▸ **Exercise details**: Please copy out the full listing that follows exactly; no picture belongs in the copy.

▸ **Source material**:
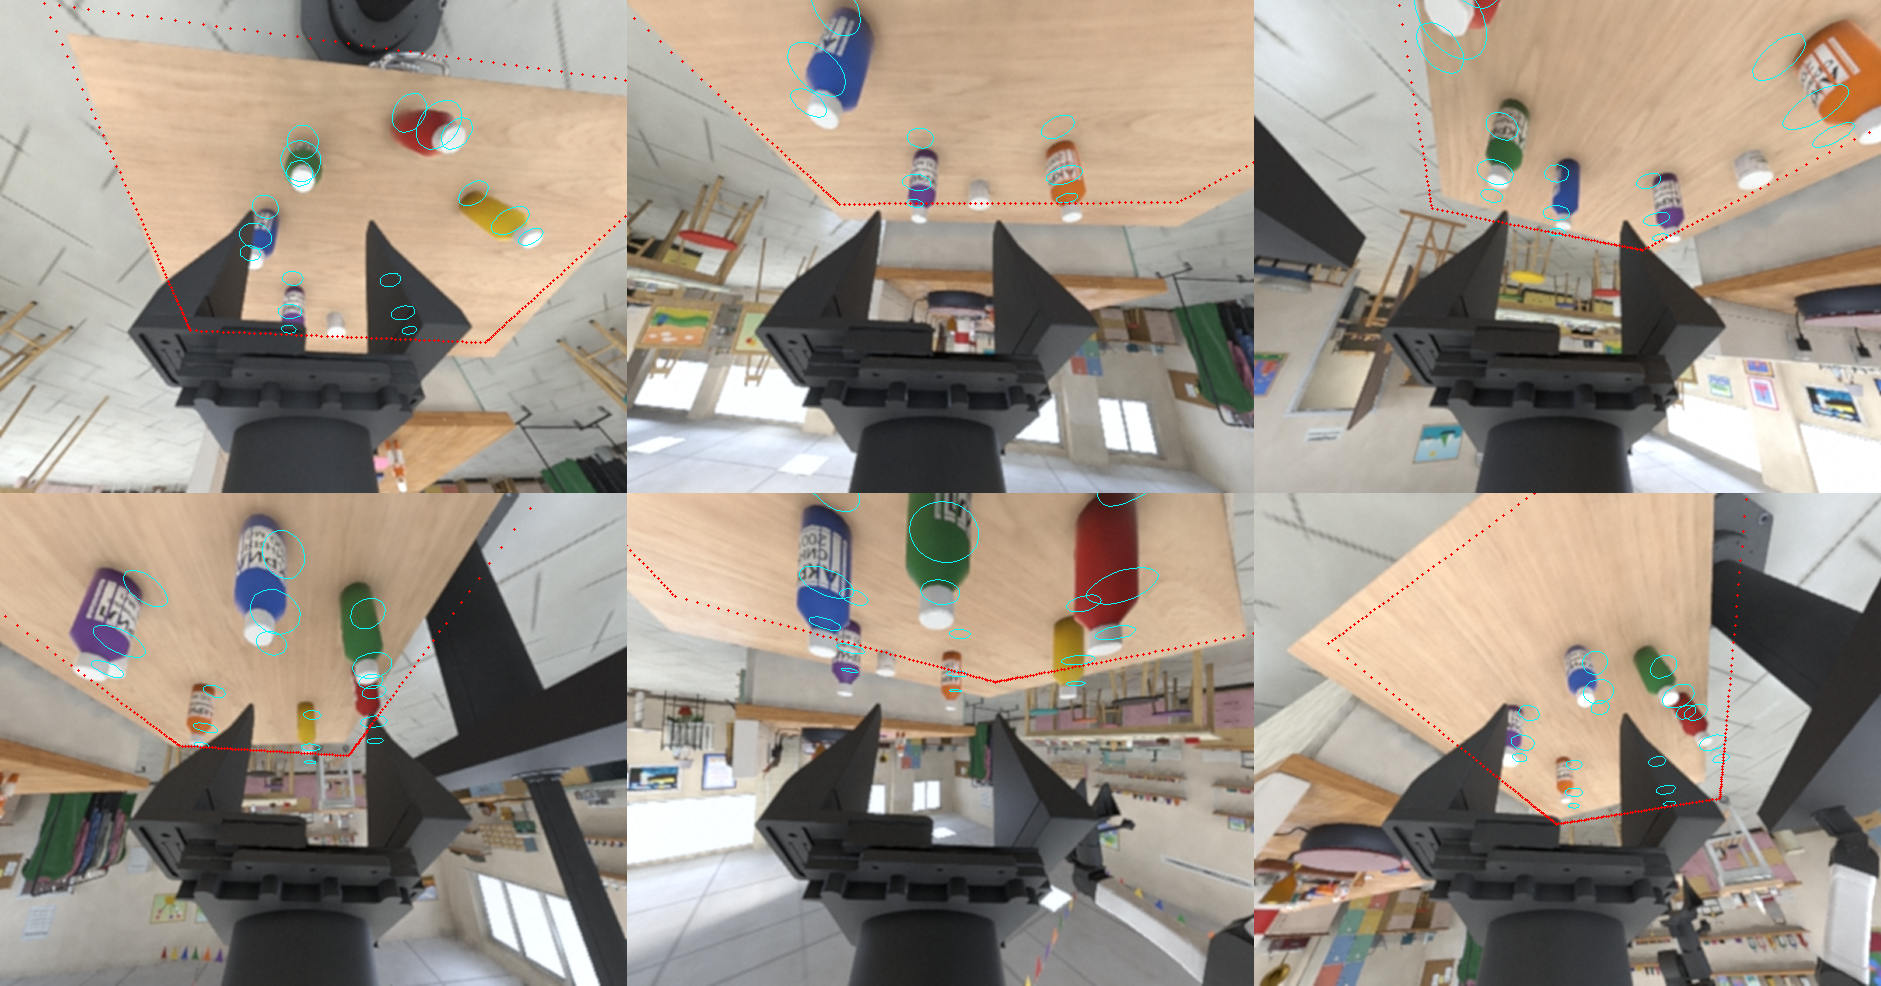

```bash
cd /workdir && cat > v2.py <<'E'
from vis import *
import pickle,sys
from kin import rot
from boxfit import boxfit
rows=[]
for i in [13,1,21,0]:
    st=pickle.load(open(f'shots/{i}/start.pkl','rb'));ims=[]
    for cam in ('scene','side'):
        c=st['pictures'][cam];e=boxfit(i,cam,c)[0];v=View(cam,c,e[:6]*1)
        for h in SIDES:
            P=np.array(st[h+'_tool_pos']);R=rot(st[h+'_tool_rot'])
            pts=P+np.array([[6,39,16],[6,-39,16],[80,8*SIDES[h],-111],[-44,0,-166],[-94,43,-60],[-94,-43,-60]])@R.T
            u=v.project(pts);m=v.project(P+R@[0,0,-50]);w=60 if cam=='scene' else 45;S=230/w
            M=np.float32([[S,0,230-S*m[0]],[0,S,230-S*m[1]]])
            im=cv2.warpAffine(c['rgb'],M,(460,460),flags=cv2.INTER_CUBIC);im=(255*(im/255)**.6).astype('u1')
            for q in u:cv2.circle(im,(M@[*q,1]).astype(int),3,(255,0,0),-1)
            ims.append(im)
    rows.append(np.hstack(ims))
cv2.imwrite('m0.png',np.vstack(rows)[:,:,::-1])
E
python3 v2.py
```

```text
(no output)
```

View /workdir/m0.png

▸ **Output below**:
```bash
cd /workdir && cat > v2.py <<'E'
from vis import *
import pickle,sys
from kin import rot
from boxfit import boxfit
rows=[]
for i in [13,1,21,0]:
    st=pickle.load(open(f'shots/{i}/start.pkl','rb'));ims=[]
    for cam in ('scene','side'):
        c=st['pictures'][cam];e=boxfit(i,cam,c)[0];v=View(cam,c,e[:6]*1)
        for h in SIDES:
            P=np.array(st[h+'_tool_pos']);R=rot(st[h+'_tool_rot'])
            pts=P+np.array([[6,39,16],[6,-39,16],[80,8*SIDES[h],-111],[-44,0,-166],[-94,43,-60],[-94,-43,-60]])@R.T
            u=v.project(pts);m=v.project(P+R@[0,0,-50]);w=60 if cam=='scene' else 45;S=230/w
            M=np.float32([[S,0,230-S*m[0]],[0,S,230-S*m[1]]])
            im=cv2.warpAffine(c['rgb'],M,(460,460),flags=cv2.INTER_CUBIC);im=(255*(im/255)**.6).astype('u1')
            for q in u:cv2.circle(im,(M@[*q,1]).astype(int),3,(255,0,0),-1)
            ims.append(im)
    rows.append(np.hstack(ims))
cv2.imwrite('m0.png',np.vstack(rows)[:,:,::-1])
E
python3 v2.py
```

```text
(no output)
```

View /workdir/m0.png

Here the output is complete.